Millions of Olive Ridley turtles crawl towards sea along Odisha coast

Forest department and green activists believe that record numbers of hatchlings might have emerged, made their way to sea

April 22, 2023 02:21 am | Updated 06:57 pm IST - BHUBANESWAR

Baby turtles crawl to enter into the Bay of Bengal Sea at the Rushikulya river mouth beach at Podampeta in Odisha.

Baby turtles crawl to enter into the Bay of Bengal Sea at the Rushikulya river mouth beach at Podampeta in Odisha. | Photo Credit: BISWARANJAN ROUT

Millions of baby Olive Ridley sea turtles crawled towards the Bay of Bengal after emerging from eggshells along Odisha’s Rushikulyabeach in Ganjam district, recording one of the most successful mass nesting and hatchings in past few decades.

This year, the Rushikulya beach has hosted 6.37 lakh turtles — highest ever congregation — due to favourable weather conditions from February 23 to March 3. Usually mass nesting takes place for three to four days. However, turtles had come to lay their eggs over a period of nine days this year. After laying eggs, they had disappeared into the sea.

After 50 days, baby turtles have emerged from eggs themselves, without mother turtles and started their journey towards unknown destination using vast sea water route.

“This year, mass nesting and hatching have been smooth. There was no adverse weather condition that could have hampered the nesting and hatching processes. On part of the forest department, we have provided best possible protection for turtles to lay eggs and prevent damage of eggs during their incubation period,” said Sunny Khokkar, Berhampur Divisional Forest Officer.
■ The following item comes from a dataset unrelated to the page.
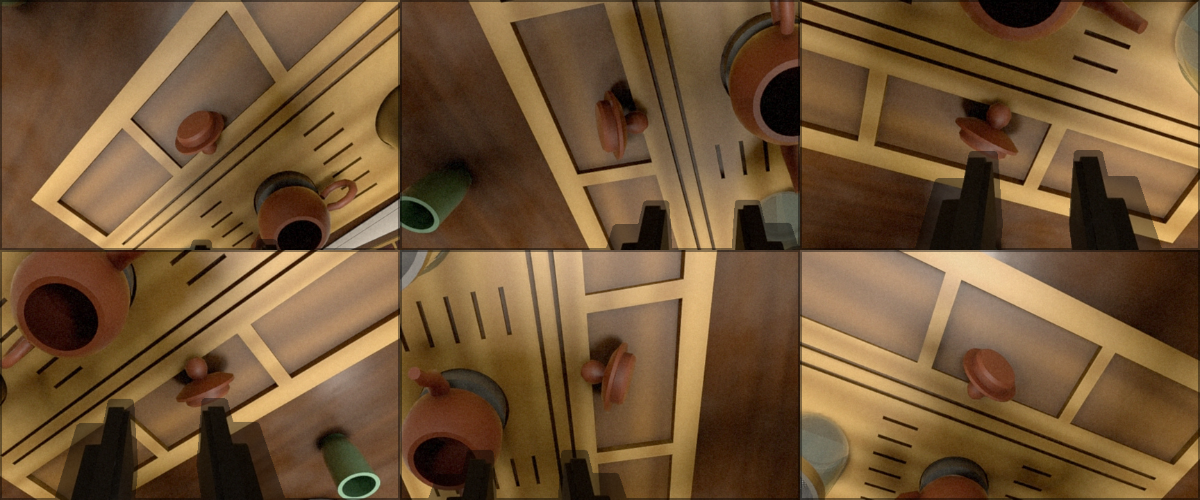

Generally, an Olive Ridley turtle lays 100-150 eggs in a cavity created by them with their front flippers. They scoop out sand for hours to create the void. After laying eggs at one go, these creatures cover it again with sand. Before sunrise, the turtles return to the sea, leaving behind the eggs to hatch after 40-60 days. Sometime, a turtle lays eggs in a pit at a place which was previously used by another turtle, leading to loss of thousands of eggs.

The Rushikulya beach is a unique phenomenon, which is not a wildlife sanctuary, yet turtles feel safe to carry out mass nesting. Baby turtles started coming out from egg shells from the second week of April this year.

“Residents of nearby villages such as Purunabandh, Gokharkud and Padampeta under Panibandh panchayat treat turtles as their guests. Baby turtles, those who travel in the opposite direction of the sea, are helped by villagers to find their way to sea water,” said Rabindra Nath Sahu, Secretary of Rushikulya Sea Turtle Protection Committee.

Mr. Sahu said a record number of hatchlings might have entered the sea this year as 6.37 lakh turtles had laid eggs. “The forest department and villagers kept close a watch on hatching so that dogs, hyenas and other natural predators cannot destroy eggs and hatchlings,” he said.

However, Mr. Sahu pointed out that, “high power lights used by an industry nearby, and Huma and Ganjam towns disorient baby turtles. Instead of going towards the sea, they move towards villages. There must be some sort of regulation about usage of high power street lights.”